(CN) — The chief executive officer of a chain of medical imaging businesses was sentenced to five years in federal prison Friday following his conviction in what prosecutors said was the biggest workers' compensation fraud scheme in the history of Southern California.
Sam Solakyan, 40, was also ordered to pay $30 million in restitution to the defrauded insurers, according to a statement Friday from the U.S. attorney's office in Los Angeles.
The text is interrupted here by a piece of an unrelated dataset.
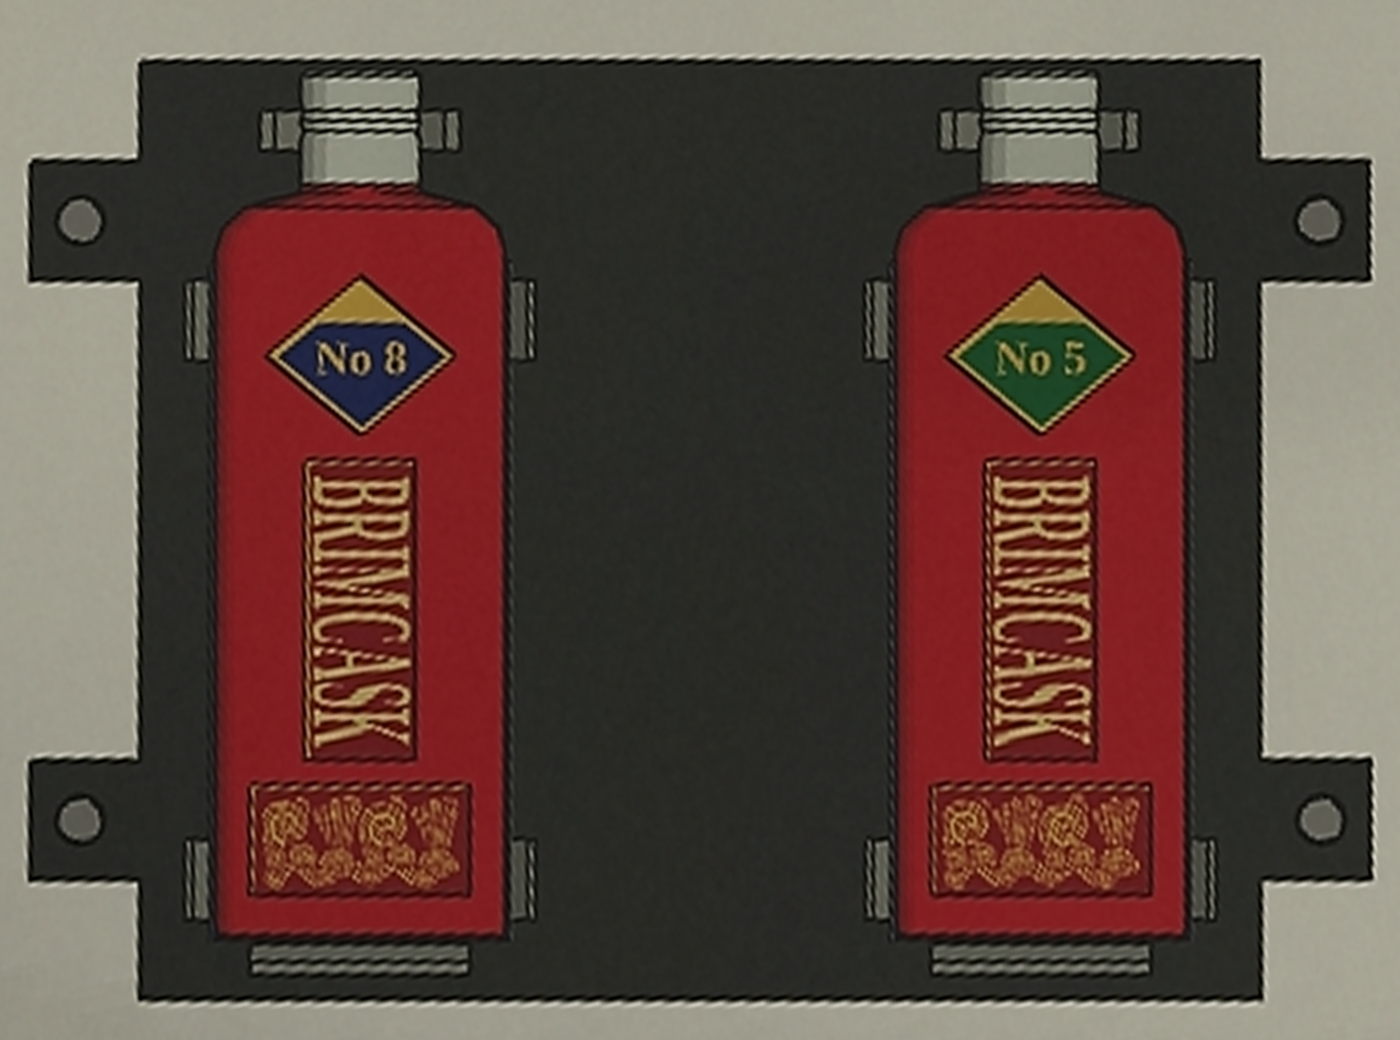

Solakyan, of Glendale, California, was found guilty in July of conspiracy to commit health care fraud, conspiracy to commit honest services mail fraud and 11 counts of honest services mail fraud. Prosecutors argued that he paid $9 million in kickbacks to doctors to send patients to him for medically unnecessary MRIs that were billed to the California Workers' Compensation System. The scheme generated $250 million in fraudulent claims, according to the government.
According to the California Department of Insurance, workers' comp fraud costs the state between $1 billion to $3 billion a year. In the U.S. the amount is $30 billion a year. Workers can defraud the system by exaggerating or fabricating on-the-job injuries, and doctors and lawyers can conspire to create false or exaggerated claims, over treating and over prescribing drugs.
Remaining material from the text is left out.